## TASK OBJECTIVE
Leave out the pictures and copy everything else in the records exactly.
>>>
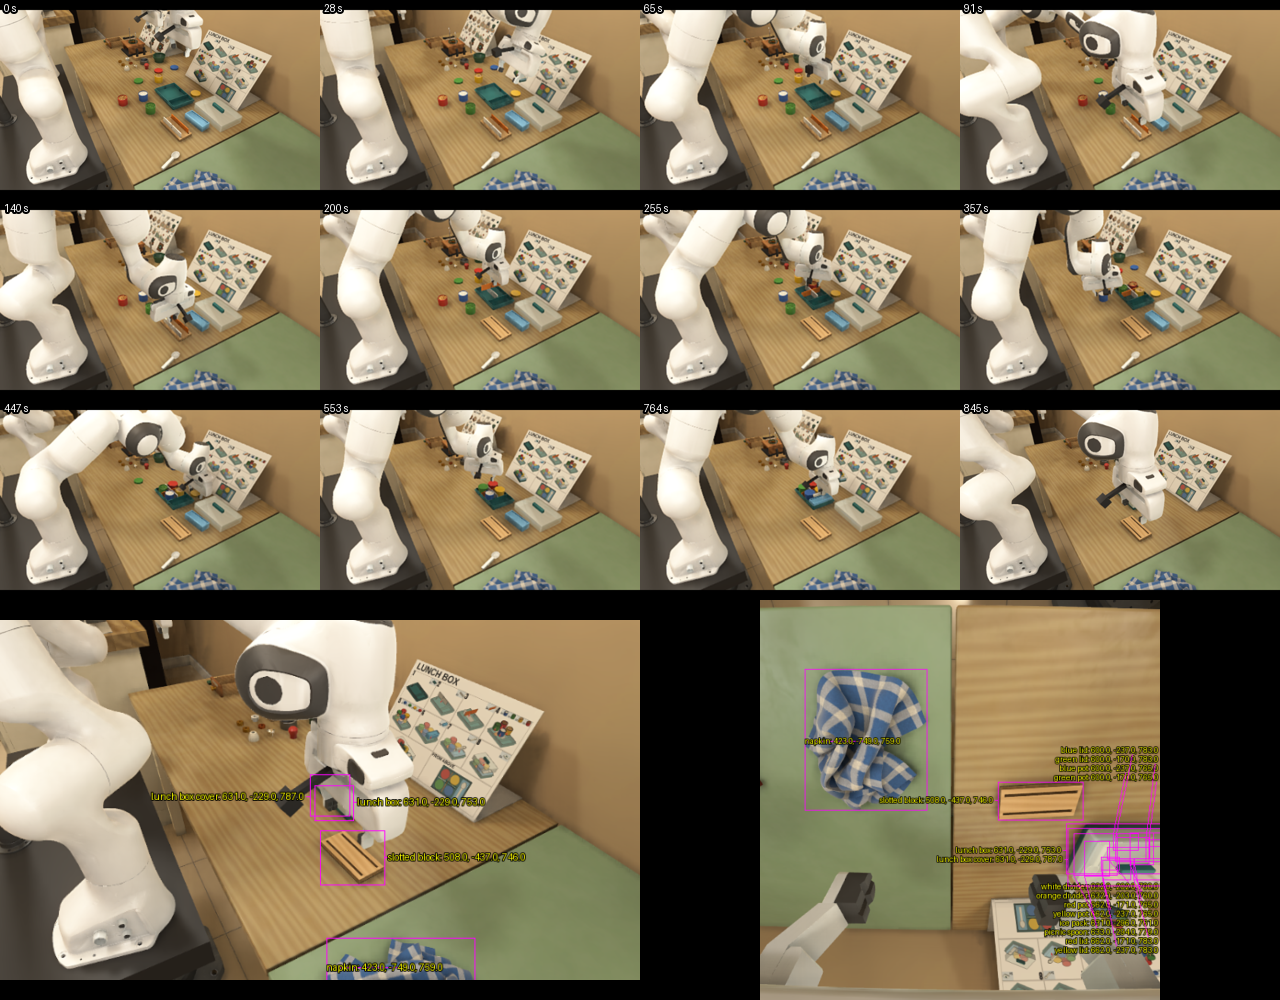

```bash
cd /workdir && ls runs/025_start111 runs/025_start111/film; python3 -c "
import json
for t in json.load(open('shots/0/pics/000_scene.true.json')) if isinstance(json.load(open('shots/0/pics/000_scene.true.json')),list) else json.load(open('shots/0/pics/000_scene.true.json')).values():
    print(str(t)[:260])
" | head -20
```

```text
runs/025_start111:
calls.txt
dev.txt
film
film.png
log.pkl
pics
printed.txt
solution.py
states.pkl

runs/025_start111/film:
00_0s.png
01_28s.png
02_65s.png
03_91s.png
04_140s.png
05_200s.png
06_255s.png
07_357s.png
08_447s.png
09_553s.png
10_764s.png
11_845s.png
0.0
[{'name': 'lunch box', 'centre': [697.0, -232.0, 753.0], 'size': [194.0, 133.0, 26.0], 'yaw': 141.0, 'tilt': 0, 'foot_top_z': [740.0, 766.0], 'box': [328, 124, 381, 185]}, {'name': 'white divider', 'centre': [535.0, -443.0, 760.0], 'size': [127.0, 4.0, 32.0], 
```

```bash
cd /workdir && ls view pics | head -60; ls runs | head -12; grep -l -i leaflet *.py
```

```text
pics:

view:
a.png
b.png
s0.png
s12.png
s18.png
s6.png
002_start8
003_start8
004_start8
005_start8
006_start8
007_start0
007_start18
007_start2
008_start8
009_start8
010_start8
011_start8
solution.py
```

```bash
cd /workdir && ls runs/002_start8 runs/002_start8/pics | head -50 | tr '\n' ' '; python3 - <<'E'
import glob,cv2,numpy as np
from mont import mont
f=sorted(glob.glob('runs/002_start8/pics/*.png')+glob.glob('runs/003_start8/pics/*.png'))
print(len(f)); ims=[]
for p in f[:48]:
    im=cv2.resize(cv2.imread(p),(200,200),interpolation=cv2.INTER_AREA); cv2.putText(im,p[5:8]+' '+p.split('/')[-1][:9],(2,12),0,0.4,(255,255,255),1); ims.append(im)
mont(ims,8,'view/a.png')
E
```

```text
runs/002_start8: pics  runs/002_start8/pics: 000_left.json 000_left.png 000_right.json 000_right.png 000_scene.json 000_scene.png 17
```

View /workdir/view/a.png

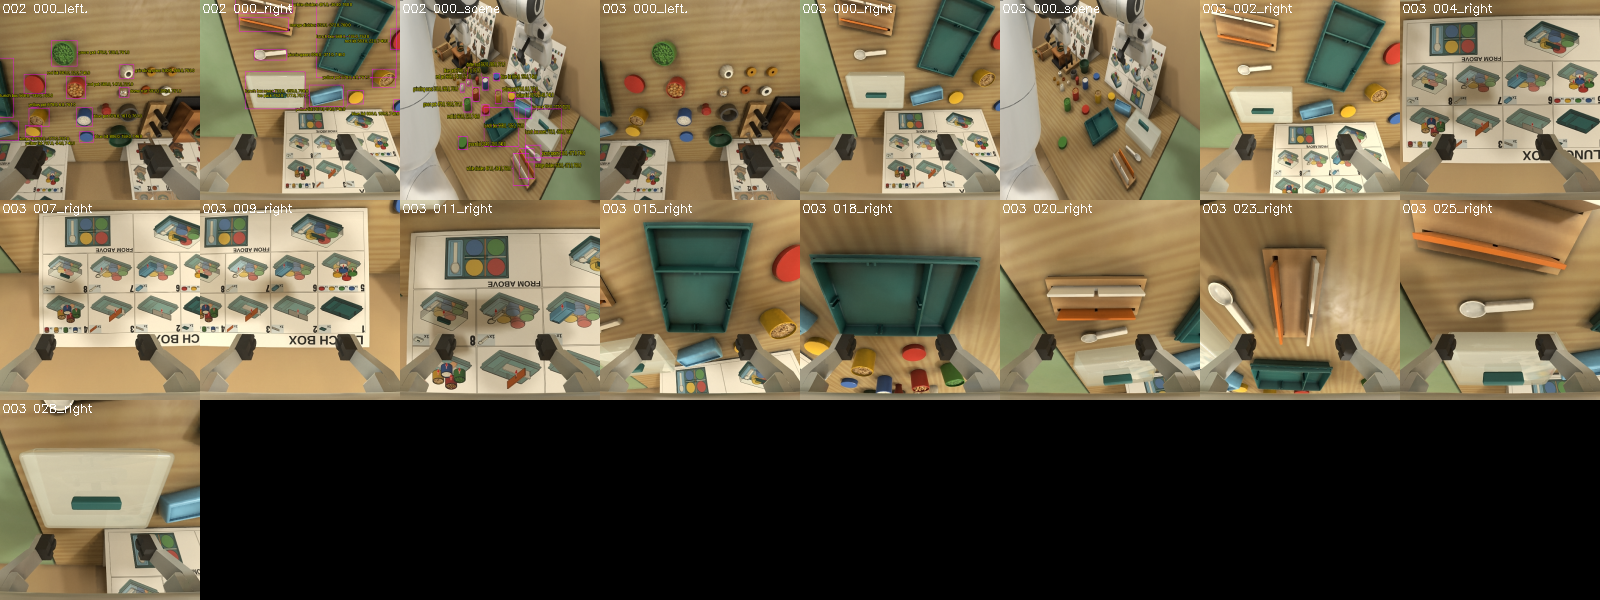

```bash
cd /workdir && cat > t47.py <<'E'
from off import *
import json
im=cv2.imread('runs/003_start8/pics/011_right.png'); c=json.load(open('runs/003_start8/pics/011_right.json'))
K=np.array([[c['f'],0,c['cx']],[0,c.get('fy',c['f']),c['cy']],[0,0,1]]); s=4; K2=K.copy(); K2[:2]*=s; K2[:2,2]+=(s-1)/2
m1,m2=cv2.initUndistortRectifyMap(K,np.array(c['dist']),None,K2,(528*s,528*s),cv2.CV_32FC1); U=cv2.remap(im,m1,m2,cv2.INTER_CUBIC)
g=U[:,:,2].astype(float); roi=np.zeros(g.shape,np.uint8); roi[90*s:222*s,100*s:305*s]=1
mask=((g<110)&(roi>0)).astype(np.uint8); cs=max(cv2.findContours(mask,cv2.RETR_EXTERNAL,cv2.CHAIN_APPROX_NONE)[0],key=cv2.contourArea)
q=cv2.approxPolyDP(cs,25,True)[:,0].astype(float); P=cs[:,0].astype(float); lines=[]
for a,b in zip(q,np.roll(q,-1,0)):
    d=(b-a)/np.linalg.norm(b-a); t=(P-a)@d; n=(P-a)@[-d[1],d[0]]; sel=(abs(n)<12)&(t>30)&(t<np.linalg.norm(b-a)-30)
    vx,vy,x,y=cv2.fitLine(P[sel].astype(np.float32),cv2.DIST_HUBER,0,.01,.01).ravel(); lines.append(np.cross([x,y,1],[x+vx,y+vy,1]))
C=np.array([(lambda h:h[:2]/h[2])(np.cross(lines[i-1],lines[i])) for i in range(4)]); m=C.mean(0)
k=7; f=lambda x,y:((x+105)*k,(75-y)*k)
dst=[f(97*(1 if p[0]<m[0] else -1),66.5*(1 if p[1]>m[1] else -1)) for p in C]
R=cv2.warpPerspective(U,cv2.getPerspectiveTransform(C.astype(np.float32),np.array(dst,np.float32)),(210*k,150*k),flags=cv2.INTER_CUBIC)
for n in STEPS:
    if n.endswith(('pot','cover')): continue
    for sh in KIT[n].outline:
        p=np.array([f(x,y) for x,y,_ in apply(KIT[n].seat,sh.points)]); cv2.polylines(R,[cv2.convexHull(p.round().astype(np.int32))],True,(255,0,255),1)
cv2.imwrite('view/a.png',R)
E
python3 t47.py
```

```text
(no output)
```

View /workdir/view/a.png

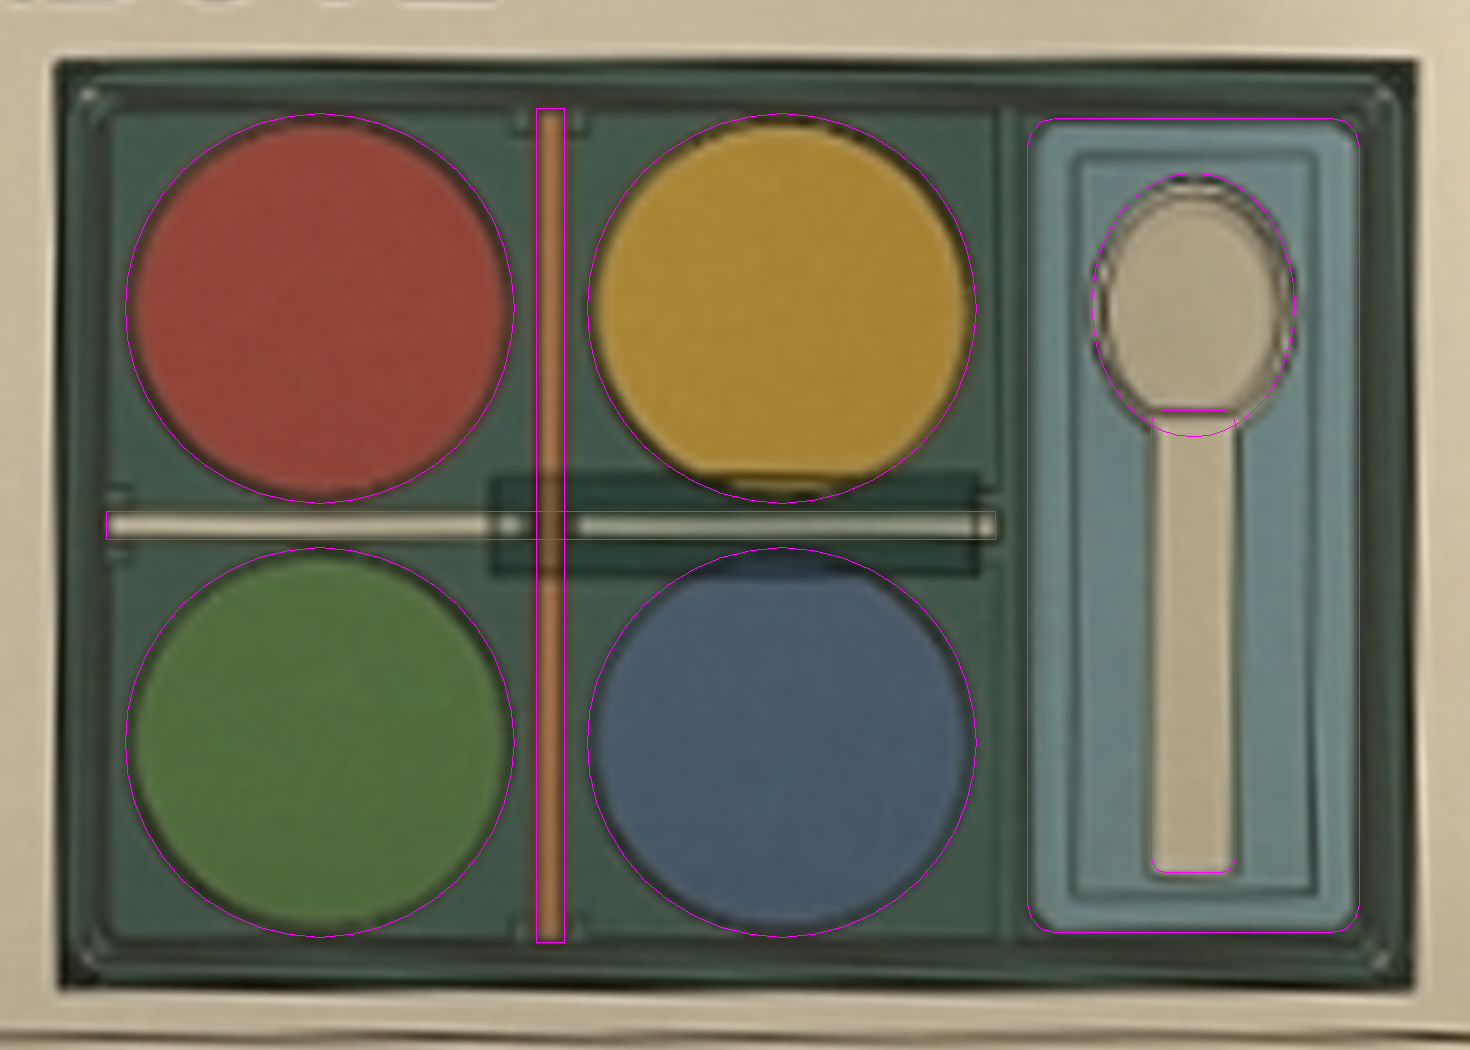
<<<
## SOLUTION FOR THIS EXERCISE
```bash
cd /workdir && ls runs/025_start111 runs/025_start111/film; python3 -c "
import json
for t in json.load(open('shots/0/pics/000_scene.true.json')) if isinstance(json.load(open('shots/0/pics/000_scene.true.json')),list) else json.load(open('shots/0/pics/000_scene.true.json')).values():
    print(str(t)[:260])
" | head -20
```

```text
runs/025_start111:
calls.txt
dev.txt
film
film.png
log.pkl
pics
printed.txt
solution.py
states.pkl

runs/025_start111/film:
00_0s.png
01_28s.png
02_65s.png
03_91s.png
04_140s.png
05_200s.png
06_255s.png
07_357s.png
08_447s.png
09_553s.png
10_764s.png
11_845s.png
0.0
[{'name': 'lunch box', 'centre': [697.0, -232.0, 753.0], 'size': [194.0, 133.0, 26.0], 'yaw': 141.0, 'tilt': 0, 'foot_top_z': [740.0, 766.0], 'box': [328, 124, 381, 185]}, {'name': 'white divider', 'centre': [535.0, -443.0, 760.0], 'size': [127.0, 4.0, 32.0], 
```

```bash
cd /workdir && ls view pics | head -60; ls runs | head -12; grep -l -i leaflet *.py
```

```text
pics:

view:
a.png
b.png
s0.png
s12.png
s18.png
s6.png
002_start8
003_start8
004_start8
005_start8
006_start8
007_start0
007_start18
007_start2
008_start8
009_start8
010_start8
011_start8
solution.py
```

```bash
cd /workdir && ls runs/002_start8 runs/002_start8/pics | head -50 | tr '\n' ' '; python3 - <<'E'
import glob,cv2,numpy as np
from mont import mont
f=sorted(glob.glob('runs/002_start8/pics/*.png')+glob.glob('runs/003_start8/pics/*.png'))
print(len(f)); ims=[]
for p in f[:48]:
    im=cv2.resize(cv2.imread(p),(200,200),interpolation=cv2.INTER_AREA); cv2.putText(im,p[5:8]+' '+p.split('/')[-1][:9],(2,12),0,0.4,(255,255,255),1); ims.append(im)
mont(ims,8,'view/a.png')
E
```

```text
runs/002_start8: pics  runs/002_start8/pics: 000_left.json 000_left.png 000_right.json 000_right.png 000_scene.json 000_scene.png 17
```

View /workdir/view/a.png


```bash
cd /workdir && cat > t47.py <<'E'
from off import *
import json
im=cv2.imread('runs/003_start8/pics/011_right.png'); c=json.load(open('runs/003_start8/pics/011_right.json'))
K=np.array([[c['f'],0,c['cx']],[0,c.get('fy',c['f']),c['cy']],[0,0,1]]); s=4; K2=K.copy(); K2[:2]*=s; K2[:2,2]+=(s-1)/2
m1,m2=cv2.initUndistortRectifyMap(K,np.array(c['dist']),None,K2,(528*s,528*s),cv2.CV_32FC1); U=cv2.remap(im,m1,m2,cv2.INTER_CUBIC)
g=U[:,:,2].astype(float); roi=np.zeros(g.shape,np.uint8); roi[90*s:222*s,100*s:305*s]=1
mask=((g<110)&(roi>0)).astype(np.uint8); cs=max(cv2.findContours(mask,cv2.RETR_EXTERNAL,cv2.CHAIN_APPROX_NONE)[0],key=cv2.contourArea)
q=cv2.approxPolyDP(cs,25,True)[:,0].astype(float); P=cs[:,0].astype(float); lines=[]
for a,b in zip(q,np.roll(q,-1,0)):
    d=(b-a)/np.linalg.norm(b-a); t=(P-a)@d; n=(P-a)@[-d[1],d[0]]; sel=(abs(n)<12)&(t>30)&(t<np.linalg.norm(b-a)-30)
    vx,vy,x,y=cv2.fitLine(P[sel].astype(np.float32),cv2.DIST_HUBER,0,.01,.01).ravel(); lines.append(np.cross([x,y,1],[x+vx,y+vy,1]))
C=np.array([(lambda h:h[:2]/h[2])(np.cross(lines[i-1],lines[i])) for i in range(4)]); m=C.mean(0)
k=7; f=lambda x,y:((x+105)*k,(75-y)*k)
dst=[f(97*(1 if p[0]<m[0] else -1),66.5*(1 if p[1]>m[1] else -1)) for p in C]
R=cv2.warpPerspective(U,cv2.getPerspectiveTransform(C.astype(np.float32),np.array(dst,np.float32)),(210*k,150*k),flags=cv2.INTER_CUBIC)
for n in STEPS:
    if n.endswith(('pot','cover')): continue
    for sh in KIT[n].outline:
        p=np.array([f(x,y) for x,y,_ in apply(KIT[n].seat,sh.points)]); cv2.polylines(R,[cv2.convexHull(p.round().astype(np.int32))],True,(255,0,255),1)
cv2.imwrite('view/a.png',R)
E
python3 t47.py
```

```text
(no output)
```

View /workdir/view/a.png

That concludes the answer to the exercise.